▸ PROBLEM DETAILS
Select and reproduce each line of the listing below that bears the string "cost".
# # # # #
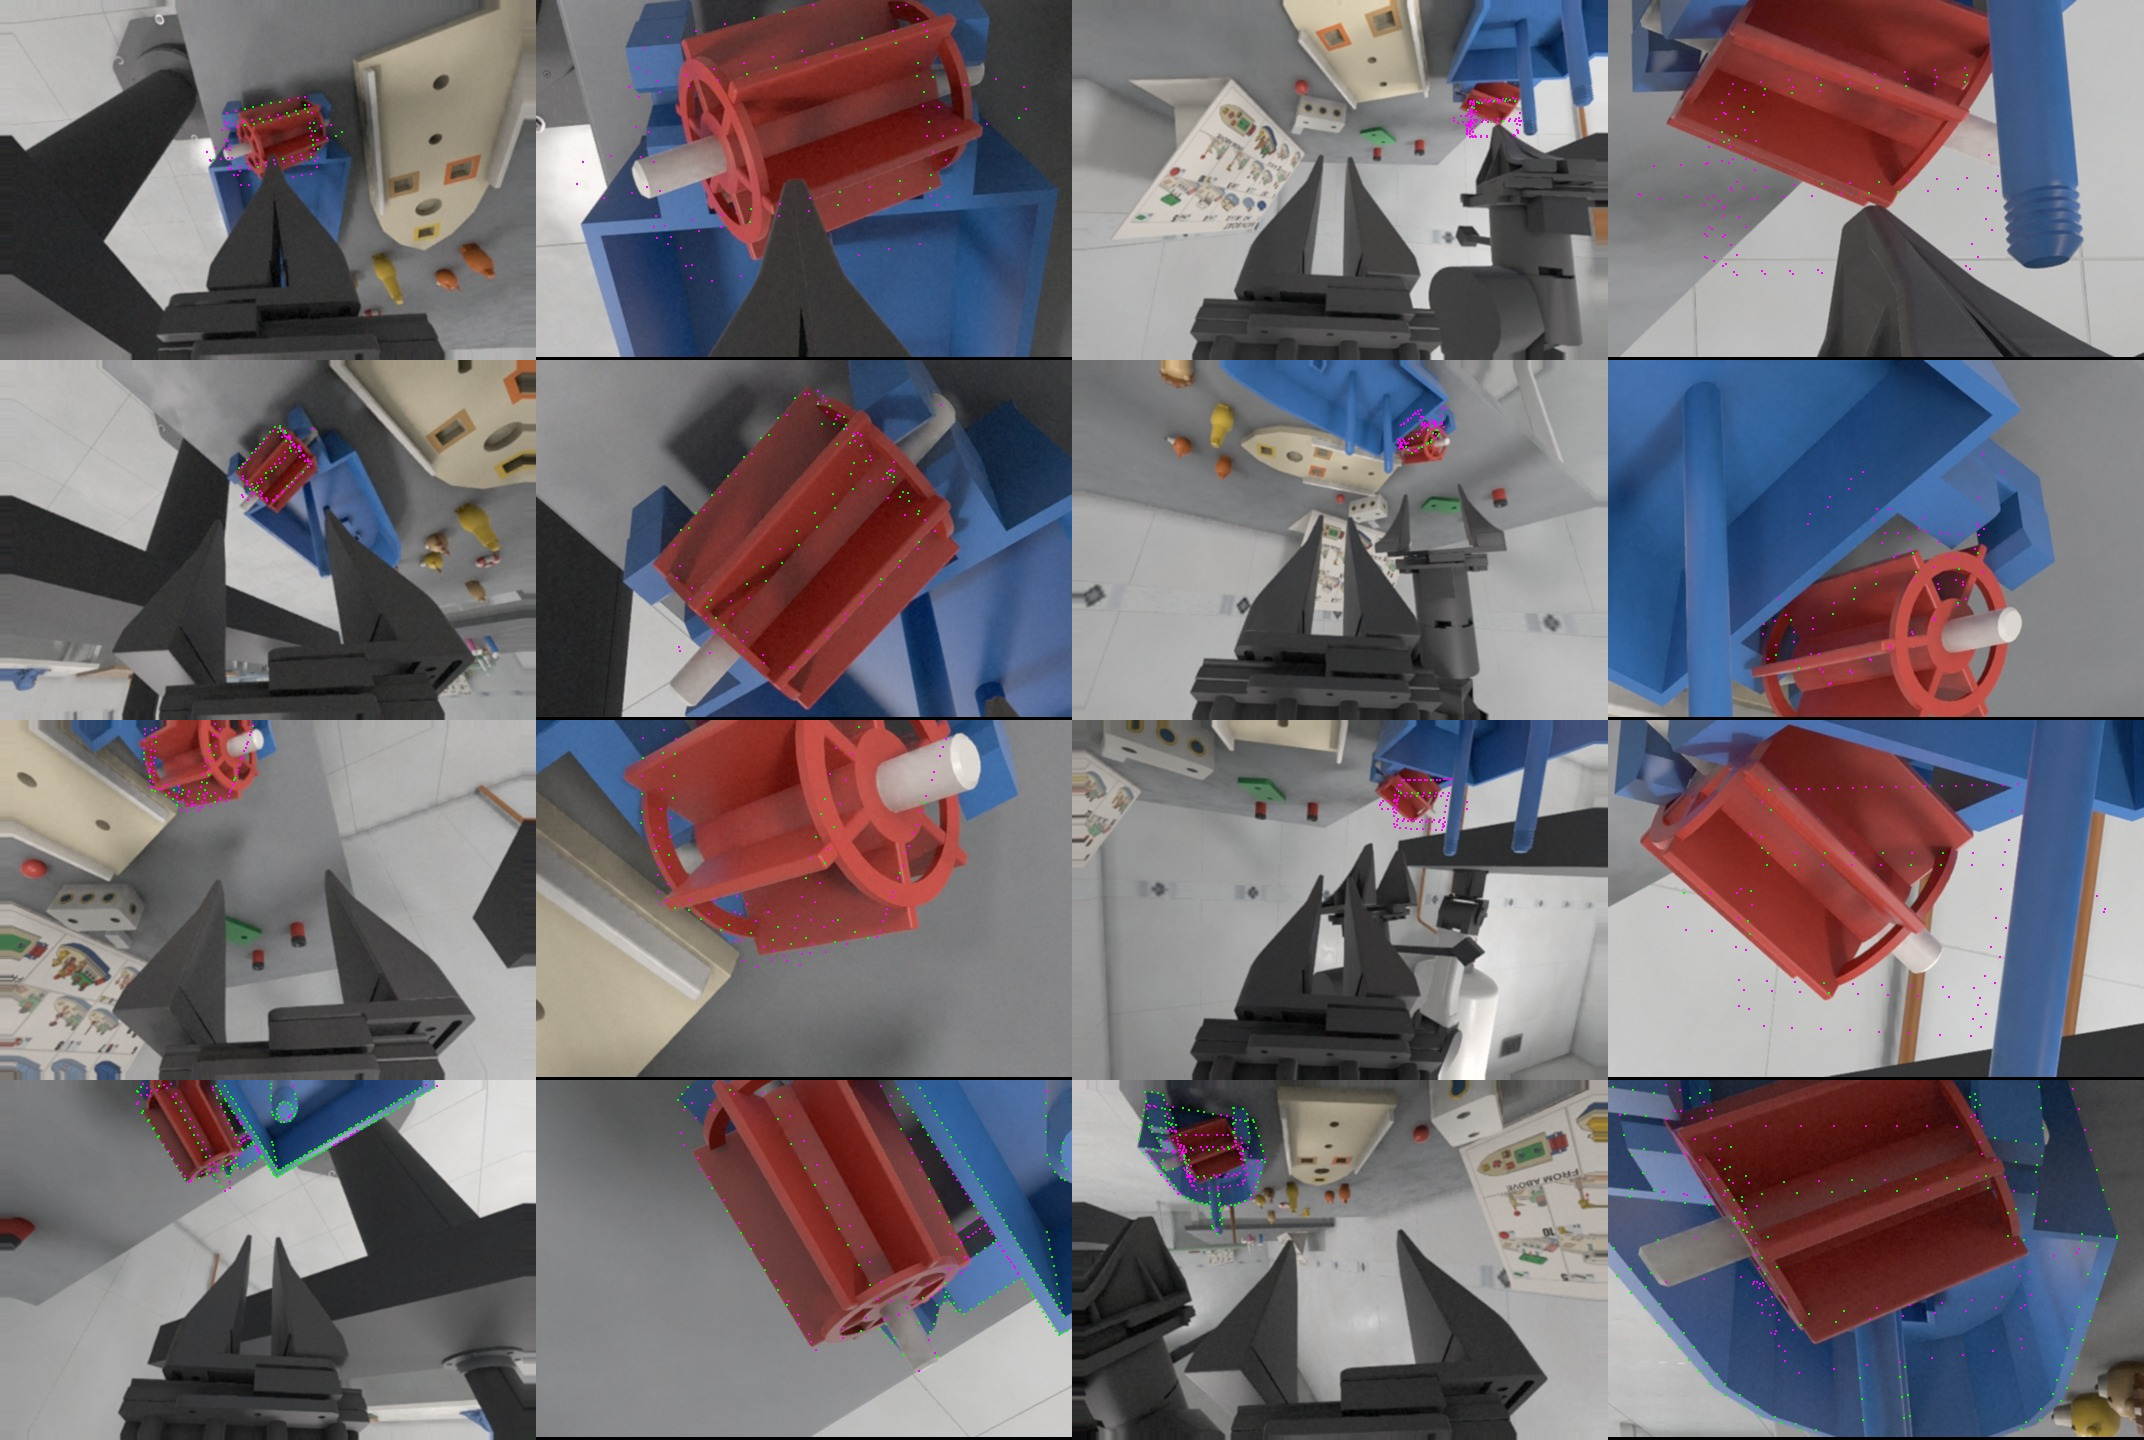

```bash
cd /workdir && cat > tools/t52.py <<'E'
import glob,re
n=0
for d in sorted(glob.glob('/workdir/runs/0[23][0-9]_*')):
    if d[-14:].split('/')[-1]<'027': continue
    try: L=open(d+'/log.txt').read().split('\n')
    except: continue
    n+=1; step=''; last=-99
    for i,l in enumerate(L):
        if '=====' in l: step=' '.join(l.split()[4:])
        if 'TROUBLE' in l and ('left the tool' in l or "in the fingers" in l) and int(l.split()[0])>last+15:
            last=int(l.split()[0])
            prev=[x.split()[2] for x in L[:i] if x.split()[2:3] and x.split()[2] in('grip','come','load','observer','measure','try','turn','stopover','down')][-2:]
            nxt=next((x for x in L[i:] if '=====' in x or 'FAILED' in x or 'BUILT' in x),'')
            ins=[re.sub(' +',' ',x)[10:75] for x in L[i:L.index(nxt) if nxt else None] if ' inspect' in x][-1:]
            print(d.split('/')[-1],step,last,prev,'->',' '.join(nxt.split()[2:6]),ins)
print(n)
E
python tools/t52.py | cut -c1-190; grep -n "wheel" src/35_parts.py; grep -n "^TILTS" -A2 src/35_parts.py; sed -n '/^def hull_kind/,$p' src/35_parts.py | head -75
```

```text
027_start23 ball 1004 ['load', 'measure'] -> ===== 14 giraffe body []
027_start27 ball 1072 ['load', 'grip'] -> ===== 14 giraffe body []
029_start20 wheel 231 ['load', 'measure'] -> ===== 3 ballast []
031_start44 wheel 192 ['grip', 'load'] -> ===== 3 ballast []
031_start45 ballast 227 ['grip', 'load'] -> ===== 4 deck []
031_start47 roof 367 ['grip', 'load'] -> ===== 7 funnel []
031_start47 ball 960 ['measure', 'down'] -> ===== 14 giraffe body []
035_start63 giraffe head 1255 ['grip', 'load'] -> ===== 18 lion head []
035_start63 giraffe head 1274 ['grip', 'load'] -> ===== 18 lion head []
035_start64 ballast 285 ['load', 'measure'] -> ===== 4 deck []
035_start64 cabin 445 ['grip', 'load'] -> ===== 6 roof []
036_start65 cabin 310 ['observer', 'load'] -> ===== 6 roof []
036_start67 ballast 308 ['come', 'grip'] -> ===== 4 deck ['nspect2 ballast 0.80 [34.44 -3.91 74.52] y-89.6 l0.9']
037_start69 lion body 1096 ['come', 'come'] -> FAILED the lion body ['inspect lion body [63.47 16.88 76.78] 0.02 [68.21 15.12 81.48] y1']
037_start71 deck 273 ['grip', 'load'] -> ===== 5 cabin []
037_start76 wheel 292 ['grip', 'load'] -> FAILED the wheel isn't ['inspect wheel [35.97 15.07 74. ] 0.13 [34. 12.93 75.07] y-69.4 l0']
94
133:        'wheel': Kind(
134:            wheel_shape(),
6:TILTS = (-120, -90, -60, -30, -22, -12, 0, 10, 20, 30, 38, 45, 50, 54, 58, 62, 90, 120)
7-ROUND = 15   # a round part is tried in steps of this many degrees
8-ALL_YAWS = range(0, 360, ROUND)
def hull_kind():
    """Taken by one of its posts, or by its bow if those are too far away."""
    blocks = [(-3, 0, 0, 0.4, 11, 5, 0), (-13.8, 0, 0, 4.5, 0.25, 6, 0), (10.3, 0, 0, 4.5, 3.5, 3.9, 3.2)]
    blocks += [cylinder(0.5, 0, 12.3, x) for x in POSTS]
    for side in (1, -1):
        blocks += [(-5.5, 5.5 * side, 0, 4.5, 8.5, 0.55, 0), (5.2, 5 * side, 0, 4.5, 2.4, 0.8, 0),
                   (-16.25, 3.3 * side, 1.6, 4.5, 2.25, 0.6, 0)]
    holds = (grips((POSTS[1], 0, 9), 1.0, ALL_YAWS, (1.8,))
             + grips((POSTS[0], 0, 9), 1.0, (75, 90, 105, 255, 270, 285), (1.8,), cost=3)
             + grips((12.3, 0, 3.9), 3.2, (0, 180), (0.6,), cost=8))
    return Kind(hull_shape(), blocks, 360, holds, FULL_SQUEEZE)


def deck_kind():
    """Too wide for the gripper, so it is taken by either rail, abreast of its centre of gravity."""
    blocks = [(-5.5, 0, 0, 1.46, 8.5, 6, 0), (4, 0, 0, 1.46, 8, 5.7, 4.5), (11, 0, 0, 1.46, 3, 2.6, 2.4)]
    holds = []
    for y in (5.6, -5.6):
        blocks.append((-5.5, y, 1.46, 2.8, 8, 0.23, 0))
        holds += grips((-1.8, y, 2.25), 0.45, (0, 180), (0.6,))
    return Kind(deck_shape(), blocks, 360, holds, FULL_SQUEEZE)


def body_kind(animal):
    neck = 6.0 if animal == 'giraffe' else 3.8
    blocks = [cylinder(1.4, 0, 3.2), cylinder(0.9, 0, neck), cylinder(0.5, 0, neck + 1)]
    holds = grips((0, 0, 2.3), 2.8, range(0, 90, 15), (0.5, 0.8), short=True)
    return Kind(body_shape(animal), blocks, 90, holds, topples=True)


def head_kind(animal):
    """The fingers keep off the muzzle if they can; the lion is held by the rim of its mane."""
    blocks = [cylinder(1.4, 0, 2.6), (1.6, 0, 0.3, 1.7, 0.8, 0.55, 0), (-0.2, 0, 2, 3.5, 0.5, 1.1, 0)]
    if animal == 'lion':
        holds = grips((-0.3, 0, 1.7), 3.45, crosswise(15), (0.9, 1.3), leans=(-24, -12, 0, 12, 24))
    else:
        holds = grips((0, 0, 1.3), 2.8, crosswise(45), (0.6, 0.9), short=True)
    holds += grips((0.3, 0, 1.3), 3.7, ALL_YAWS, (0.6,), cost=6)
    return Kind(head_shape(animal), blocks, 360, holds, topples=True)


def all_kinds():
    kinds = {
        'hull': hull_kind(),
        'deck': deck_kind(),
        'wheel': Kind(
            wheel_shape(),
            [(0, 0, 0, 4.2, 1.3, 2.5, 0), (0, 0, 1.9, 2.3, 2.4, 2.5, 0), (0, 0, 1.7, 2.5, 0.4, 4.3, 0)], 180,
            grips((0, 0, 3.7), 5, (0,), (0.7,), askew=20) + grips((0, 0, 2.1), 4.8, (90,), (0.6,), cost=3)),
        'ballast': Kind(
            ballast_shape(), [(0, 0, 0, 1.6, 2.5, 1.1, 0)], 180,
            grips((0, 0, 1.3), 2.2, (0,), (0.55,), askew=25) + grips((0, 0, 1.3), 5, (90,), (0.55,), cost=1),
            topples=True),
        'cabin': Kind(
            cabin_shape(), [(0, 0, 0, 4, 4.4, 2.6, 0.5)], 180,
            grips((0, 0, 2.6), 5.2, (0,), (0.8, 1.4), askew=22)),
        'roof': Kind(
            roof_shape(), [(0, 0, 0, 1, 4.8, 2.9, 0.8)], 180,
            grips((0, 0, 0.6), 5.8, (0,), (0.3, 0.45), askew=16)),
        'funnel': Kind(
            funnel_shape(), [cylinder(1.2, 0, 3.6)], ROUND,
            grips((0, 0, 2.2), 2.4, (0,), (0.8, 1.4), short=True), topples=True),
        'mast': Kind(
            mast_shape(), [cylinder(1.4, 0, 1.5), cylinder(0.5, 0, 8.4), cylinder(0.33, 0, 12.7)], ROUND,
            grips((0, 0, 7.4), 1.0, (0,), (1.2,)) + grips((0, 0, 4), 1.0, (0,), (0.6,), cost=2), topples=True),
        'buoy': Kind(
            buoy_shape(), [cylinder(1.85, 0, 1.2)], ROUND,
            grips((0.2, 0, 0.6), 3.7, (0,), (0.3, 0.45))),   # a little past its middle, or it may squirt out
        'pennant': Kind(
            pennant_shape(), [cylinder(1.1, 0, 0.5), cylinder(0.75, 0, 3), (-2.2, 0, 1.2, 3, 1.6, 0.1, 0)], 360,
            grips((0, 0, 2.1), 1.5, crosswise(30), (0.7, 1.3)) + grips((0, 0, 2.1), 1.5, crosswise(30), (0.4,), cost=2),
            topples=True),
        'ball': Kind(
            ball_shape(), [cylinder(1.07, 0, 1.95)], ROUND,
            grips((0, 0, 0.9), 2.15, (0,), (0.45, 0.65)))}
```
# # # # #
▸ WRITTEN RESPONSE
             + grips((POSTS[0], 0, 9), 1.0, (75, 90, 105, 255, 270, 285), (1.8,), cost=3)
             + grips((12.3, 0, 3.9), 3.2, (0, 180), (0.6,), cost=8))
    holds += grips((0.3, 0, 1.3), 3.7, ALL_YAWS, (0.6,), cost=6)
            grips((0, 0, 3.7), 5, (0,), (0.7,), askew=20) + grips((0, 0, 2.1), 4.8, (90,), (0.6,), cost=3)),
            grips((0, 0, 1.3), 2.2, (0,), (0.55,), askew=25) + grips((0, 0, 1.3), 5, (90,), (0.55,), cost=1),
            grips((0, 0, 7.4), 1.0, (0,), (1.2,)) + grips((0, 0, 4), 1.0, (0,), (0.6,), cost=2), topples=True),
            grips((0, 0, 2.1), 1.5, crosswise(30), (0.7, 1.3)) + grips((0, 0, 2.1), 1.5, crosswise(30), (0.4,), cost=2),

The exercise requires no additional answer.